Whereas Jason is a friend and thus I was not worried about engaging him in an intense session to help him to better understand his own art, while doing the same for myself, Abel Macias was a friend of a friend. One night while enjoying Dark & Stormy's, I mentioned my desire to help more artists who struggle with their statements and Abel jumped at the opportunity. A few weeks later, I was sitting in the basement of his Bushwick home as the above Prosthetic Tree loomed over our intense discussions. After two productive 1-2 hour discussions, I went off to write the statement and while we had agreed on four drafts, we were both happy with it by the third draft.

Abel Macias Artist Statement

Abel Macias’ art is a mixed media exploration of the accidental connections we both consciously and unconsciously make when processing our environs. Macias operates from the vantage point where simple modifications to natural elements result in a powerful transformation and potentiation of wholly new possibilities, or portals, into territories unknown.
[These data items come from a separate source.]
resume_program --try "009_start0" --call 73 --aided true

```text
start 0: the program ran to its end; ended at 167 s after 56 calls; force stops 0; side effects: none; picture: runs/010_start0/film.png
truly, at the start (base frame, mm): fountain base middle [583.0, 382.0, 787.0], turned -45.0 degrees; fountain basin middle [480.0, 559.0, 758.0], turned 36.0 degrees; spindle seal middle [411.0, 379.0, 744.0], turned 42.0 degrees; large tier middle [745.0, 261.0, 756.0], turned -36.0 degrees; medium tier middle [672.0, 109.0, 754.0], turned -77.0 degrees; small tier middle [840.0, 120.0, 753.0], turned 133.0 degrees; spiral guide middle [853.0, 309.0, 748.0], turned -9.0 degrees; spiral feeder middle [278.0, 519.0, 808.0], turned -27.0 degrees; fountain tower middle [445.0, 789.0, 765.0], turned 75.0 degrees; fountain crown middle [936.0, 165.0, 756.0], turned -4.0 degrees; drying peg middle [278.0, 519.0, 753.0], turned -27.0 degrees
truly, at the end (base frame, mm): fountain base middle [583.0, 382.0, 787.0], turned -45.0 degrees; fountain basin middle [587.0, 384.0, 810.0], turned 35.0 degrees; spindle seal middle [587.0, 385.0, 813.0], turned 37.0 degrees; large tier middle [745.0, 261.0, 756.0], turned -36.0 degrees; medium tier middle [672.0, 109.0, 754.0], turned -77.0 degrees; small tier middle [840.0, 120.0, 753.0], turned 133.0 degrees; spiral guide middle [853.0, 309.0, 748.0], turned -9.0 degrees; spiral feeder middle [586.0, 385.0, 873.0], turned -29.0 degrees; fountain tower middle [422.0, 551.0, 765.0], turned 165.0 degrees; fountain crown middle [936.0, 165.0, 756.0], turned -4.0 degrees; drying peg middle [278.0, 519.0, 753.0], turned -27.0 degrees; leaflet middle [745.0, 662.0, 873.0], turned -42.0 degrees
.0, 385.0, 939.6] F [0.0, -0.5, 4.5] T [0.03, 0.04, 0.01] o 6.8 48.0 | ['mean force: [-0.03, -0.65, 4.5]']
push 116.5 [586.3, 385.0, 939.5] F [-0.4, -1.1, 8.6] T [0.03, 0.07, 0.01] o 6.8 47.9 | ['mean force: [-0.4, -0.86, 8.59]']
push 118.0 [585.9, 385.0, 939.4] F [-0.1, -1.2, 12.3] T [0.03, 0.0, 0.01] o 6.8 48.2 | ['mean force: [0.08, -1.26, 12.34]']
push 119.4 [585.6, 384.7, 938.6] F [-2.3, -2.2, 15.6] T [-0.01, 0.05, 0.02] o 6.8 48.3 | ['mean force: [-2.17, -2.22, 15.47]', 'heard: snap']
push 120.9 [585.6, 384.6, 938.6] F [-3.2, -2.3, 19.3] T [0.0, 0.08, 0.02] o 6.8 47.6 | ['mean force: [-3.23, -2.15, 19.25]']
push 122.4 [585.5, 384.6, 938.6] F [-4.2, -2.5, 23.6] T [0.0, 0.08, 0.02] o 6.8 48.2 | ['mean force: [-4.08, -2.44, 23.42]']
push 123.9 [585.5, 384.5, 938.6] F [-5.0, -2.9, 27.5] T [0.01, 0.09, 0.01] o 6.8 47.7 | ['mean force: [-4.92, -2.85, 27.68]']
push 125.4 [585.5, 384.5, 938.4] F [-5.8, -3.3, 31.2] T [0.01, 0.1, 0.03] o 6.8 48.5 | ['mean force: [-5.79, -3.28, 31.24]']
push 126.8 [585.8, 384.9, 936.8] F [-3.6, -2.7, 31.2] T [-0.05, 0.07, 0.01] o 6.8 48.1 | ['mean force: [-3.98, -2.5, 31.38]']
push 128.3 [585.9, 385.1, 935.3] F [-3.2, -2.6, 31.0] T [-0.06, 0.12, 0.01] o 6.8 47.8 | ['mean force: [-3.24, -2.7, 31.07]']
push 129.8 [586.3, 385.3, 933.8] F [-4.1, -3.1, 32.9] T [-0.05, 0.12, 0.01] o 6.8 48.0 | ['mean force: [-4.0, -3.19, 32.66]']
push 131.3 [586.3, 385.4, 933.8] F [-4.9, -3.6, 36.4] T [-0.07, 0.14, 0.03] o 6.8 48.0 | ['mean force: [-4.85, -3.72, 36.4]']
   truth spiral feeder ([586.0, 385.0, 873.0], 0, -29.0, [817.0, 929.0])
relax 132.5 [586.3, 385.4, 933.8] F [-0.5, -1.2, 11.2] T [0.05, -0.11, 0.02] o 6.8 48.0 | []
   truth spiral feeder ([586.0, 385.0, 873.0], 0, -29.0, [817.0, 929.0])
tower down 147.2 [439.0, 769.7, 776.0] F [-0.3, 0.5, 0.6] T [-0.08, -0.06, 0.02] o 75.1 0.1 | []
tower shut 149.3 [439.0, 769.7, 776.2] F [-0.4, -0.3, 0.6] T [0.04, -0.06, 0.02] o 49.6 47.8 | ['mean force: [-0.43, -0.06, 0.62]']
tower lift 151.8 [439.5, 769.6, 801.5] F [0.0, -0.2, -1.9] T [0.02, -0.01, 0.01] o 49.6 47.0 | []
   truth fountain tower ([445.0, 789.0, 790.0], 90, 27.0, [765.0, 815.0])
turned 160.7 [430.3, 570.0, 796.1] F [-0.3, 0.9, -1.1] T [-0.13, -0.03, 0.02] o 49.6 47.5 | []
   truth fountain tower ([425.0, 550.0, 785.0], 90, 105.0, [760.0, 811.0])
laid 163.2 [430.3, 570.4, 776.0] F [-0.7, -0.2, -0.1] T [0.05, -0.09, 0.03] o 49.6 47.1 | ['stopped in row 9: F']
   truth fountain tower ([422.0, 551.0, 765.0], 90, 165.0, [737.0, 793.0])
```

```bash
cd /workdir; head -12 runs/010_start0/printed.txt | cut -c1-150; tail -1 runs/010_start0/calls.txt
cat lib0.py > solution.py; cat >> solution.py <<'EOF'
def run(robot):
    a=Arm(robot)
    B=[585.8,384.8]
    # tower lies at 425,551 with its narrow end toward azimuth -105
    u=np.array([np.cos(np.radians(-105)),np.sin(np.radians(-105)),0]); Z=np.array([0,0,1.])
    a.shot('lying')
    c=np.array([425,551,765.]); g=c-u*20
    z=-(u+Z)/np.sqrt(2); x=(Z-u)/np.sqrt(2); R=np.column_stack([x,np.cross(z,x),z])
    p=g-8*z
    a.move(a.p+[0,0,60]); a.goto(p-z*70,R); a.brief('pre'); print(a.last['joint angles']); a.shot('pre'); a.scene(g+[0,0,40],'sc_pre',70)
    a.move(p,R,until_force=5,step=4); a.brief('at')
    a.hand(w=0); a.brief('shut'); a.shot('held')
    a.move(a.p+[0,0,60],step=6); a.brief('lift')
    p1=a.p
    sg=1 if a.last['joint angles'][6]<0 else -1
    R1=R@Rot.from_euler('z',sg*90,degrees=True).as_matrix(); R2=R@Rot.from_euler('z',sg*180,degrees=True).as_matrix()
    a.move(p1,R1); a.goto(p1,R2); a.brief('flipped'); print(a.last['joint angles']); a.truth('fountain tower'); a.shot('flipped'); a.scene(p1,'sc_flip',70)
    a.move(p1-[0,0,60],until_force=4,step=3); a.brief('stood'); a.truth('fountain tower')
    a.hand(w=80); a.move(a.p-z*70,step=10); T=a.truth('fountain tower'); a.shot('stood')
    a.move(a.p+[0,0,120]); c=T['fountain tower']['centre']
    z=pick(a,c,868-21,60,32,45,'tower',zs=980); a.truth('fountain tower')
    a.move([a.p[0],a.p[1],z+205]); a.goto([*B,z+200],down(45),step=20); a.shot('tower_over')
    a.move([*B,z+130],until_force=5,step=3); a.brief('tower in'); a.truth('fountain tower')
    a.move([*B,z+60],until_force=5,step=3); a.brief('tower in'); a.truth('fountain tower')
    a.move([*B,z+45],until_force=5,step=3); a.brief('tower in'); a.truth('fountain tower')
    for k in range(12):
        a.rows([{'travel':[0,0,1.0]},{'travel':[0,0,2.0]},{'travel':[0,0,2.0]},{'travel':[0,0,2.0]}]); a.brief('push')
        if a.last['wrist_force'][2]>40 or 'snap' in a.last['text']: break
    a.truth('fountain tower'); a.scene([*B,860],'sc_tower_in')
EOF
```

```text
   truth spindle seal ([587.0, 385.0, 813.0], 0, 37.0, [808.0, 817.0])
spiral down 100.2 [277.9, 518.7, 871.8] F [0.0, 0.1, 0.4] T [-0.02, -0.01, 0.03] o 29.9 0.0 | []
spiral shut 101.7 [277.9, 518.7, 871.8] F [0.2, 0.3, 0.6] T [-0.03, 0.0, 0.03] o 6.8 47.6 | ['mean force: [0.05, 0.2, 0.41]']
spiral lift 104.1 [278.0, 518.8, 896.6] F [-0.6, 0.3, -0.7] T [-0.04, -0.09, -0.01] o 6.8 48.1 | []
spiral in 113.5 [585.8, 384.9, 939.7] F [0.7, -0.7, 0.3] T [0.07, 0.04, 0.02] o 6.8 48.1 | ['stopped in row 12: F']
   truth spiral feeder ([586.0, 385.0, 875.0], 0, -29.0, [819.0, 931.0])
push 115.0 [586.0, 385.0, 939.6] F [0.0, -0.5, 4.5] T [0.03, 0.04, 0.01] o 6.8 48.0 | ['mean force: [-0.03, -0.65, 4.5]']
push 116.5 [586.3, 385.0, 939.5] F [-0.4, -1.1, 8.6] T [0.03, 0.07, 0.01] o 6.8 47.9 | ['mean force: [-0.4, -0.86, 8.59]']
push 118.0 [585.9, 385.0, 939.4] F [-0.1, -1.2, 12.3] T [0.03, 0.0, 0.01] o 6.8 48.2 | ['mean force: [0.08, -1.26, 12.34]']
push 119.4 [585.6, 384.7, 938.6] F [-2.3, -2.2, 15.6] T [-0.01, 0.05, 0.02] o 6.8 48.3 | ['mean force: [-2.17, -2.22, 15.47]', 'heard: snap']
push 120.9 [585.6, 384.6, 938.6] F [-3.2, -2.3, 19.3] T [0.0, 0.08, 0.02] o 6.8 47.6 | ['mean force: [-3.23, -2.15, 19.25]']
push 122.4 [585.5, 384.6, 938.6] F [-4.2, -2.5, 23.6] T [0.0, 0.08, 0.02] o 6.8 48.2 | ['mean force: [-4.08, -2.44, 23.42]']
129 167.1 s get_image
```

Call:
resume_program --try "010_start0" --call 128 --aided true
Stretching the traditional definitions of painting and sculpture, Macias’ work occupies a playful and visceral middle ground that is formally undefined, and where meaning is located in the viewer. Color is an essential and vivid element for the artist as he coopts vivid hues that pulsate with a sense of familiarity to set the mood for his audience.

Intuitive and holistic in practice, Macias embraces the mundane—from unique tree branches to the most mundane rock—to make concrete and salient the infinite connectivity of the material and immaterial worlds. He accomplishes this through his emphasis on using found materials—items whose imprinted essence are not erased, but rather modified and combined to manifest synchronicity and individuality.

Abel Macias is a mixed media artist and painter currently living and working in Brooklyn, NY. He is a first generation Mexican-American, born and raised in Atlanta, GA and he spent many summers of his youth in his parents’ native Mexico. His individual experiences in the small towns of Mexico helped develop an early and long-lasting affinity for vibrant colors and handcrafted artistry. Major brands and companies have used his art for commercial campaigns worldwide. He has had multiple solo shows and been featured in myriad group shows, most recently at the National Arts Club in New York City and The Williamsburg Art and Historical Center in Brooklyn. He was also invited to be part of an artist panel discussion about Identity and Non Conformity with Mana Contemporary during this year’s Miami Art Basel and was selected as one of ten emerging artists by SURFACE Design Magazine. He studied Communication Art at Pratt Institute and then graduated with his BFA from Savannah College of Art & Design in 2002.